Sgt. William Daniel, of Orlando, Fla., who spent 2011 at Contingency Operating Site Kalsu and 2009 at the renamed Joint Service Station War Eagle in Sadr City, thinks that many servicemembers are rationalizing the war’s worth, without admitting it.
“I think you almost have to, especially if you’re going to stay and re-enlist,” said Daniel, of 2nd Battalion, 5th Cavalry Regiment, 1st Cavalry Division. “Soldiers, they do have to convince themselves. Either they’re struggling with it, or they actually think they’re doing something good.”
Daniel remains proud of how well the Army held together during the war, but he believes that the cost in terms of lives, effort and money wasn’t worth the result.
“I don’t really see any benefit for the United States at all,” Daniel said.
The benefit prior to the invasion was supposed to be the removal of the threat of weapons of mass destruction.
That threat proved empty.
The benefit espoused by political leaders then shifted to the idea that a stable Iraqi ally in the Middle East would serve America’s interests. But when servicemembers were asked what made the war worth it, that rarely came up.

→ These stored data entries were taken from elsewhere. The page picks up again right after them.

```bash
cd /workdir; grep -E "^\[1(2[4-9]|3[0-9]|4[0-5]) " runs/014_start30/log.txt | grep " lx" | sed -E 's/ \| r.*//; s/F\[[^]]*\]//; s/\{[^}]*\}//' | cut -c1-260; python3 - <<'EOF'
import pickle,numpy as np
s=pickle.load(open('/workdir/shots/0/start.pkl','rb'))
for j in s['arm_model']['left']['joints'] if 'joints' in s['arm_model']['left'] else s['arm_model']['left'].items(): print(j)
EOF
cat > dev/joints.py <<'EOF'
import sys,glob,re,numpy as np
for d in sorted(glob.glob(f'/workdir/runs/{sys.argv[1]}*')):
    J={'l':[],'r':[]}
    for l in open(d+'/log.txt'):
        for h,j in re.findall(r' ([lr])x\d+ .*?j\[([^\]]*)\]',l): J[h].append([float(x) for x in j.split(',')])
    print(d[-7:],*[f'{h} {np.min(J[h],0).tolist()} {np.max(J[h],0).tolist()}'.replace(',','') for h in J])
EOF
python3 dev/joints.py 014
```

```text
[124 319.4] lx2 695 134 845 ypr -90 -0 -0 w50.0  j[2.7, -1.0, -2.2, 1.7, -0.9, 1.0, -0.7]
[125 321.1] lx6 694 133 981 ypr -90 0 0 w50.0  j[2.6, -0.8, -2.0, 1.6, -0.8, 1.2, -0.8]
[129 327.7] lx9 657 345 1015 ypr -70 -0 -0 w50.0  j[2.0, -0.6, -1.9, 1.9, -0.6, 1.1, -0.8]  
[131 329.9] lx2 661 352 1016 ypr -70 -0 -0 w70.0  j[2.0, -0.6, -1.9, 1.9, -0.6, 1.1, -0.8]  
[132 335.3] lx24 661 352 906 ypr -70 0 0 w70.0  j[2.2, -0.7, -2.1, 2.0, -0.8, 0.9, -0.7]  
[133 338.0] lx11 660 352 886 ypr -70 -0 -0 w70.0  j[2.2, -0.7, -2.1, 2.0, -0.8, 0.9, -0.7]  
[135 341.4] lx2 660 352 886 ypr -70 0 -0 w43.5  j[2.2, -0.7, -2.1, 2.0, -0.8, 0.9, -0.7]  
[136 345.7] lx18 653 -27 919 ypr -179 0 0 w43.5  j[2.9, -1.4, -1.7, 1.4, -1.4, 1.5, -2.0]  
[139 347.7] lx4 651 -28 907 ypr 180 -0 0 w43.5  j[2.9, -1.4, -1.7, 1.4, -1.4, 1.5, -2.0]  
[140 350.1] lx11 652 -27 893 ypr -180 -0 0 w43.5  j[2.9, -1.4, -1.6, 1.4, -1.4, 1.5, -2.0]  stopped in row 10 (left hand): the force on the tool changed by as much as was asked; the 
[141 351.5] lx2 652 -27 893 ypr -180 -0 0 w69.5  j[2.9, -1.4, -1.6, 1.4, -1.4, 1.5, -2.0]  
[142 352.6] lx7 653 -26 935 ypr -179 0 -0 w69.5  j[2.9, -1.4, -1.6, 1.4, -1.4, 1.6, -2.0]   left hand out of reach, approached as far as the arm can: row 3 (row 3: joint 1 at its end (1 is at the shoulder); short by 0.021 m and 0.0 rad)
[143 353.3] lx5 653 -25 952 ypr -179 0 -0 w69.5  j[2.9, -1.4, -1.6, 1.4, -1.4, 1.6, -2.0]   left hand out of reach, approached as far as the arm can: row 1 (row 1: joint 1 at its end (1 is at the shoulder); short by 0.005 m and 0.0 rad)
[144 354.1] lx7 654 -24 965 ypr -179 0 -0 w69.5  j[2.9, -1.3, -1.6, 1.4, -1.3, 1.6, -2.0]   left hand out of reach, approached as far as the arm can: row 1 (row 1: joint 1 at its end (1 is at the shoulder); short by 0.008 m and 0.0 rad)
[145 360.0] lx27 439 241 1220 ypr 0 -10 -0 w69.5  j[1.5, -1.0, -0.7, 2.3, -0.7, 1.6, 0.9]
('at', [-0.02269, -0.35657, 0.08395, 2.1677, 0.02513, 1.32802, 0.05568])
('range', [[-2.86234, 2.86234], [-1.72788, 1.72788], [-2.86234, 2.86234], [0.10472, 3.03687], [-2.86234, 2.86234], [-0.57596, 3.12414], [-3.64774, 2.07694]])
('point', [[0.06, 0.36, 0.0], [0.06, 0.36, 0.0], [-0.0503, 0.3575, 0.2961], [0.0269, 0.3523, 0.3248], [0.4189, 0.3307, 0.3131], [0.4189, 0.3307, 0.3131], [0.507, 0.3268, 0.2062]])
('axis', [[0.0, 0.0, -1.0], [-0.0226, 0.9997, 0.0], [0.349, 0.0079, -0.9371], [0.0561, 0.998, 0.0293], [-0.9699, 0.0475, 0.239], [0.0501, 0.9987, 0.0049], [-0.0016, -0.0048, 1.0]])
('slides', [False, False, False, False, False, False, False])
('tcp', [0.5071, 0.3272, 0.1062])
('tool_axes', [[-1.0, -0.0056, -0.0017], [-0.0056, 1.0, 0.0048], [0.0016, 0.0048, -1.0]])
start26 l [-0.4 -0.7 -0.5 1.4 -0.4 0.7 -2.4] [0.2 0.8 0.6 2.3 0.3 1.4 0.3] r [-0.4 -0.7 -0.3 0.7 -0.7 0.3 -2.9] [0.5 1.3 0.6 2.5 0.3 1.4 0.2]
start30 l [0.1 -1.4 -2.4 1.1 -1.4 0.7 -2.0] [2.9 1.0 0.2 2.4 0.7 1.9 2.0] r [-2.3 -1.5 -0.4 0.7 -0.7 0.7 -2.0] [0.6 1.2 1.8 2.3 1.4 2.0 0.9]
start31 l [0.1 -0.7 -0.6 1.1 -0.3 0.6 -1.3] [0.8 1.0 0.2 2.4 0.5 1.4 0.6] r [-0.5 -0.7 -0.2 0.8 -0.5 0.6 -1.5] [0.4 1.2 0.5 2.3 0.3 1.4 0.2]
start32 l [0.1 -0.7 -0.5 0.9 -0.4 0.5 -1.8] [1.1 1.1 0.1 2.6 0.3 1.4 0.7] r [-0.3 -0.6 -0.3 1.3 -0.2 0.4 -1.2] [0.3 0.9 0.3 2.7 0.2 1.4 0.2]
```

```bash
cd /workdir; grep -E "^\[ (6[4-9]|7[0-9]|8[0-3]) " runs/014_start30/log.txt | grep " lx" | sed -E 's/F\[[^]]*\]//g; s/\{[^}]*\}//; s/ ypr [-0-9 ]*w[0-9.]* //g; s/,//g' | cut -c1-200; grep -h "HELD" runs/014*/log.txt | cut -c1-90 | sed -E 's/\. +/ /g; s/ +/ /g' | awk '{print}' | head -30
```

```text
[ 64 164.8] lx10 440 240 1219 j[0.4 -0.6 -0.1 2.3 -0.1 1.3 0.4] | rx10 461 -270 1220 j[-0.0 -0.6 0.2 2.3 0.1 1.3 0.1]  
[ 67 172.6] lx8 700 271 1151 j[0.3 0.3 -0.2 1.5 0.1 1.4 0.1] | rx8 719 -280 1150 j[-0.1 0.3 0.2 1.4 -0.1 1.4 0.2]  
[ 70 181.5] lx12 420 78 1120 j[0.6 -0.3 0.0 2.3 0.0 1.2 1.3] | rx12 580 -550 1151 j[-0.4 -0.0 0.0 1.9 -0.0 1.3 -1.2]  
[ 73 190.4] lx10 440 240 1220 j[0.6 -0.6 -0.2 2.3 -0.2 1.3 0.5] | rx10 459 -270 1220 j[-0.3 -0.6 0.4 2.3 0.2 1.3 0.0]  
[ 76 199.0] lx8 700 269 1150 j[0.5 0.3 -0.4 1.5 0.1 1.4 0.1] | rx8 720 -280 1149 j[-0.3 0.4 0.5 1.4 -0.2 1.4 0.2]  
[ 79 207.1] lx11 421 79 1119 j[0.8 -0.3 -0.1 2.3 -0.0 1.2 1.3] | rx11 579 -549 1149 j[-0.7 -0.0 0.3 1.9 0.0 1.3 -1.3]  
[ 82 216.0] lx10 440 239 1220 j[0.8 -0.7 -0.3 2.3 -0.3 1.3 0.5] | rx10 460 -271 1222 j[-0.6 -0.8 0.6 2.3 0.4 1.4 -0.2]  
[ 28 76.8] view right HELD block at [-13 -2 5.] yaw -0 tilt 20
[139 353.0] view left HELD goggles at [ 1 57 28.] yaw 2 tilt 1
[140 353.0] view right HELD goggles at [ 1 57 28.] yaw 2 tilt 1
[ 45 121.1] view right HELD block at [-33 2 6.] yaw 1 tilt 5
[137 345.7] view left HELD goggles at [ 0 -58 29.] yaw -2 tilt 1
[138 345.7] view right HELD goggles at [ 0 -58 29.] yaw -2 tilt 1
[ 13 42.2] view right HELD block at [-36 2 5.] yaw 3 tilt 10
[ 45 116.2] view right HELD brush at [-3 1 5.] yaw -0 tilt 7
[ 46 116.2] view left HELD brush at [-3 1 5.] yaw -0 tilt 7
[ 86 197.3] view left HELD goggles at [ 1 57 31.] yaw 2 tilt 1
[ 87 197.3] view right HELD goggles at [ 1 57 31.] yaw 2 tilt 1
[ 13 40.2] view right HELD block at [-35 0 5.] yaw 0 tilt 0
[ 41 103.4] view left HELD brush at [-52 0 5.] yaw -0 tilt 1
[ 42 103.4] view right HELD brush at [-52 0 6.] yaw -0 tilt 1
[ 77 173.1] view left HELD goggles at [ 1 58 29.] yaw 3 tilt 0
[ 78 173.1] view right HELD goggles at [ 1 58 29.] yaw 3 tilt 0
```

Giving an oppressed people a shot at a better life was the most common response.
“I’m excited to see what the Iraqis can do, actually,” said Sgt. Michael Ashby, of Columbiana, Ohio, and the 115th Brigade Support Battalion, 1st Cavalry Division. “We’ll see if all the training we actually gave them will pay off, and if they can sustain it. Yes, it’s worth it. It better be.”